Are cranky NBA coaches going out of style?


Is getting along with the bosses more important for coaches than wins and losses?


Mark Jackson's situation with the Warriors was a twisted pretzel of drama and ego. It was unique in its way, but its resolution lends us some light to other coach vs. front office battles brewing in cities with high expectations.


Like, for instance, Chicago, where rumors of a front office rift continue to hound Tom Thibodeau.


Thibodeau, of course, has been wildly successful in the regular season in his Bulls career. He has one of the top 10 winning percentages in NBA coaching history, despite running a team that has struggled to keep its one-time MVP on the court consistently along with a front office reluctant to exceed the luxury tax line. Thibodeau has racked up a sterling record without a team of superstars, instead relying on a brutal defense and good-enough offense to claim the No. 1 seed twice in four full seasons. His defense has been adopted by much of the league.


But there have been numerous, well-documented hiccups between Thibodeau and the front office, culminating with the dismissal of key assistant Ron Adams in 2013. Adams is now a part of the Warriors' Dream Team bench, fittingly enough. Thibodeau is under contract through 2016-17 and he makes a competitive rate based on when he signed. Yet, Chicago's front office is known to be weird and the team's franchisee Jerry Reinsdorf is noted as a man who doesn't like to pay his managers tons of dough. (You'll recall the contract spats with Phil Jackson.)


There's also the question of how Thibodeau's apparent lack of people skills impacts that relationship, as well as the coach's relationships with the local media and perhaps his players. He's a classic grumpy coach in the Van Gundy mold: he does his job very well, and wishes his bosses would a) butt out and b) give him more resources. President of basketball operations John Paxson is not known for butting out, and the Bulls are not known for spending like the Knicks, Lakers and Celtics. Hence the problem.


If the question is whether Thibodeau is worth it, the answer is obvious: yes. That leaves alone the question, though, of whether teams ought to prioritize hiring coaches that the front office can get along with easily. Is the trait of being easy-going increasingly important for head coaches?


Jackson, for instance, was not tactician that Thibodeau has been. That's not a knock -- I'm not sure any coach other than Erik Spoelstra or Rick Carlisle can compete with Thibs on those terms -- but it serves to suggest that Jackson's record of performance on the sidelines, as difficult as that is to grade, is not equal to that of Thibodeau. And like Thibs, Jackson had some hiccups in dealing with the front office, especially when it came to control of his bench. Jackson's grumpy coach act absolutely impacted his continued employability with the Warriors. Chances are it will affect his future employment prospects as well.

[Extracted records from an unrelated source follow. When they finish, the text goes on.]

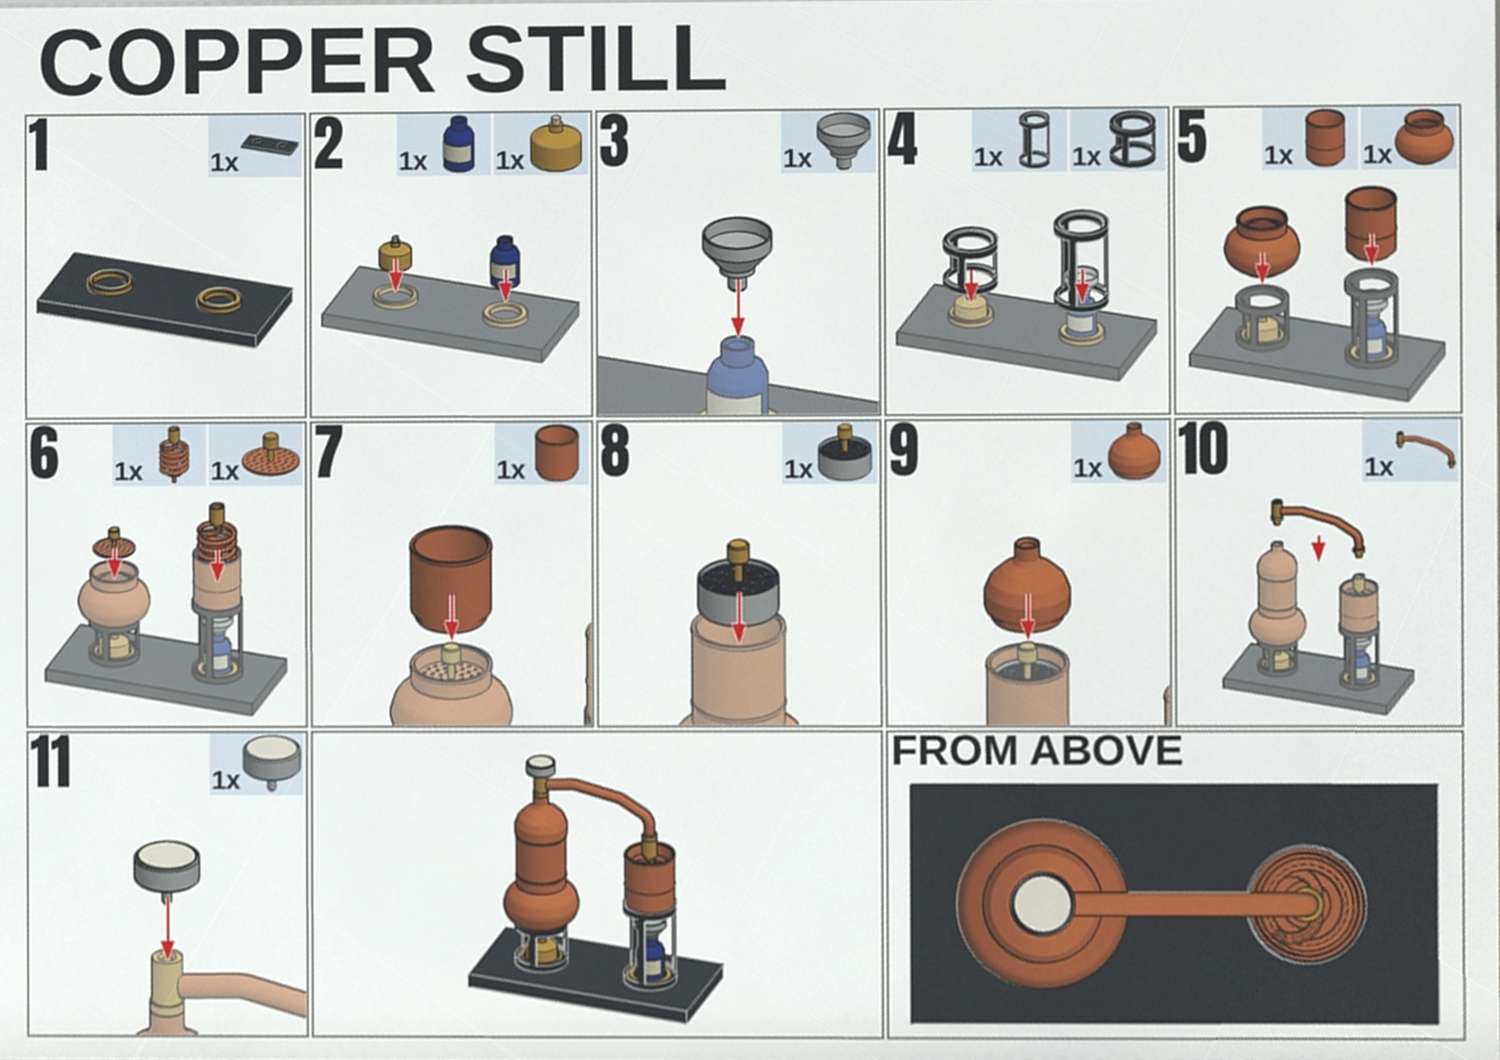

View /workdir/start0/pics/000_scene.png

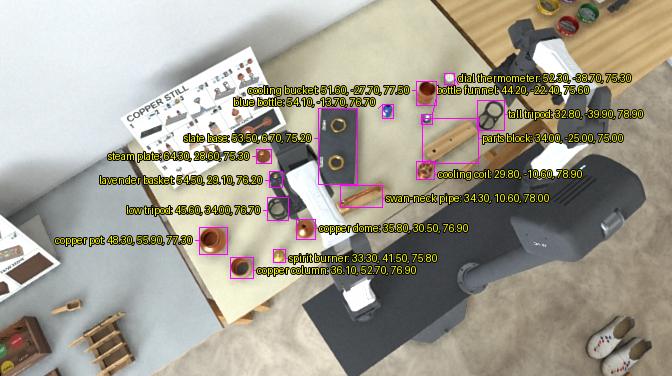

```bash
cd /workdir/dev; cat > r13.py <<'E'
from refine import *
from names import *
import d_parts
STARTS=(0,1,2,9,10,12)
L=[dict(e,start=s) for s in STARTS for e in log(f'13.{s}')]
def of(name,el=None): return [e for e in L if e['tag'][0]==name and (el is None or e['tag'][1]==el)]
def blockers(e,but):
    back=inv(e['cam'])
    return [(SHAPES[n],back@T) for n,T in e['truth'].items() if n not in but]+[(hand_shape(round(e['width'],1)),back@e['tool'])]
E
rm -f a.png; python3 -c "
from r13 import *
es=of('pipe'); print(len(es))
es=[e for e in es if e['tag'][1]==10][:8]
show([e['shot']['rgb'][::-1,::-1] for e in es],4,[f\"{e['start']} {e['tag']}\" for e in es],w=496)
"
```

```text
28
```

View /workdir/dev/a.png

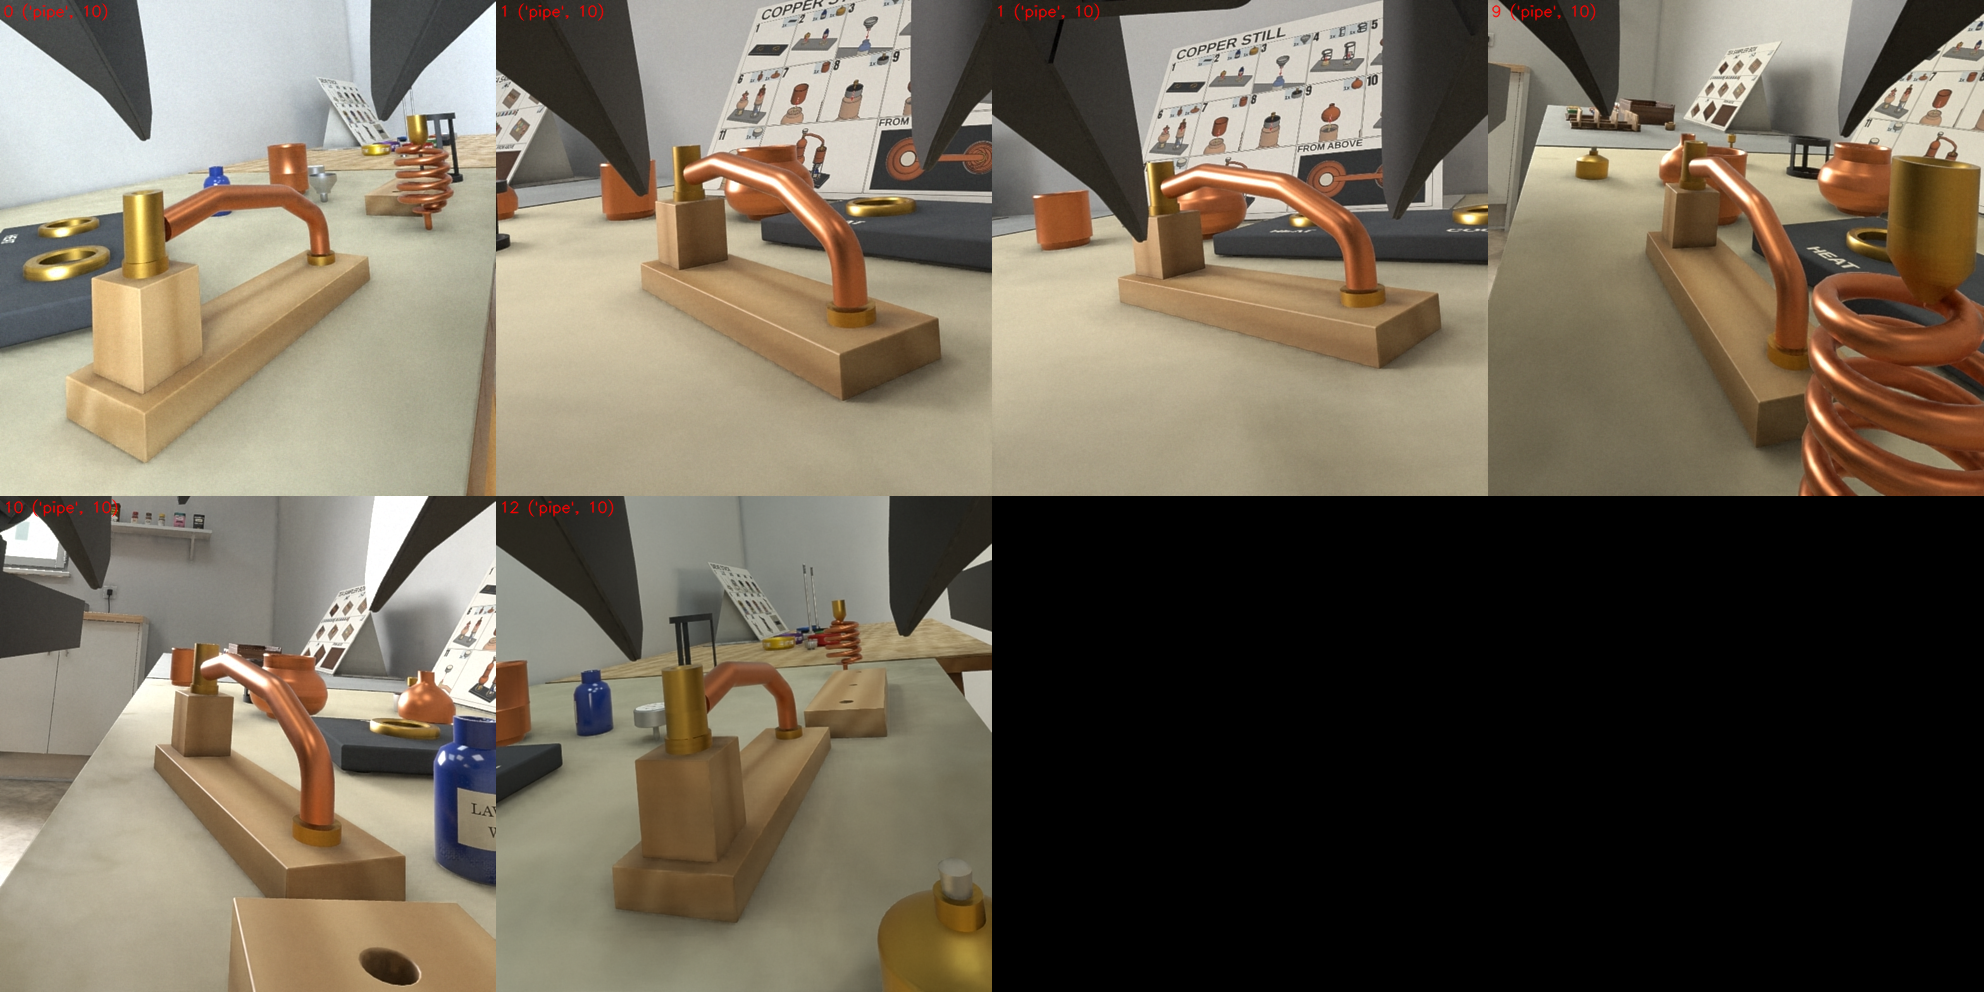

But then consider Stan Van Gundy, who returned to the league fully on his own terms. He got fired in 2011, sat out a few years and landed a job with personnel control. And he's the grumpiest coach working today.

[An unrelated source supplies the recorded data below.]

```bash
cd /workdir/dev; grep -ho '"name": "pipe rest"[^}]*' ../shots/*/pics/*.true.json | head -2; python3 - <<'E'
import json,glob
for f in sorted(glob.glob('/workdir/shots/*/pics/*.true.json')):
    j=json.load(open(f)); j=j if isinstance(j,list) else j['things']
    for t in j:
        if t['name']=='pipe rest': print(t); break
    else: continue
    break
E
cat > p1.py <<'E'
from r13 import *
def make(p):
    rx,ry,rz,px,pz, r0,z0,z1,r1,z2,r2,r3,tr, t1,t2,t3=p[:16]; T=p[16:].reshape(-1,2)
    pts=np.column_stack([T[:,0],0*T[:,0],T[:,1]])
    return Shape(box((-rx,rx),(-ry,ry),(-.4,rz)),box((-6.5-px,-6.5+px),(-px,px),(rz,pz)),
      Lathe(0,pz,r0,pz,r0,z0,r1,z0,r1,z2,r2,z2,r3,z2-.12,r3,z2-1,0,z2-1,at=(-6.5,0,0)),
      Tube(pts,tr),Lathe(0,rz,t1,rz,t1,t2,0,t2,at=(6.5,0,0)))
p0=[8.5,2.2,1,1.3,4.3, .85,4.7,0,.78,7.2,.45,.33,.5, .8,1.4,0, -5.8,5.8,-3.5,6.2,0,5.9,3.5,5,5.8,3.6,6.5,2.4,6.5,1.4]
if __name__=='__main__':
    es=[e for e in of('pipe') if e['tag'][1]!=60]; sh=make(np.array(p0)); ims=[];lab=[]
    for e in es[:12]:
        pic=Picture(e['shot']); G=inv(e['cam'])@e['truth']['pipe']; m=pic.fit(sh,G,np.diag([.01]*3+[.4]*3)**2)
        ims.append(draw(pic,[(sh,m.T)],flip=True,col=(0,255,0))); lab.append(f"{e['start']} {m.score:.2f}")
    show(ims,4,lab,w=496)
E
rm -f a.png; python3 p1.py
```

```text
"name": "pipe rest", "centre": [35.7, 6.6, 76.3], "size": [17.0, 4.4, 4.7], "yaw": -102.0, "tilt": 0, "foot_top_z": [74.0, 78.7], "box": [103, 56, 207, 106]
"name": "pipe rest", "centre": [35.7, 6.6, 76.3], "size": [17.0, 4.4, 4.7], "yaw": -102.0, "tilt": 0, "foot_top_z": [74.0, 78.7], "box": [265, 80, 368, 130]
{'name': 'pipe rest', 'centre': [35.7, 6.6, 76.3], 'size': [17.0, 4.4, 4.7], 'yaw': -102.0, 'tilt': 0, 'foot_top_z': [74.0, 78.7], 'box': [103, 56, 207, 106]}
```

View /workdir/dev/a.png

SVG's pros vastly outweigh his cons. I surmise that to some team, Jackson's will as well. Golden State was a uniquely bad fit because of who signed the checks and because of the way its front office works. Thibodeau will certainly be considered worth the trouble by many teams; his agent will get 15 calls from GMs within 15 minutes of the Bulls firing him, if they ever do. It's all relative.


It does seem, however, that crankiness and a divergent vision are increasingly considered dealbreakers. Michael Malone got fired by the Kings not because of a lack of performance, but because his success came outside the vision the front office had for the team. It's quite possible that the new generation of NBA leadership -- of which Golden State's Joe Lacob and Sacramento's Vivek Ranadive are a part -- will place a higher premium on buy-in from the coach. The unspoken wall between the front office and the bench, as much as it may have existed over the decades, might be crumbling.


That could impact the value of guys like Thibodeau, the old school types who would prefer the guys who sign the checks do little else and the guys who draw up the contracts bite their tongues.


It's worth noting that Thibodeau interviewed for a lot of jobs before he landed one. At least in Sacramento, where Thibs had interviewed twice, his lack of people skills had been cited as a serious ding in the rumor mill. If shared vision and friendliness become more desirable among NBA head coaches, that will necessarily impact the Van Gundy types. In theory, like Thibs, they'll need to be even better than their nicer colleagues to get the best jobs.


Of course, coaches have been clashing with their bosses and their players throughout sports history. This is nothing particularly new. It's just changing in subtle ways. It'll be interesting to see how those changes morph the platonic NBA head coach of the new generation.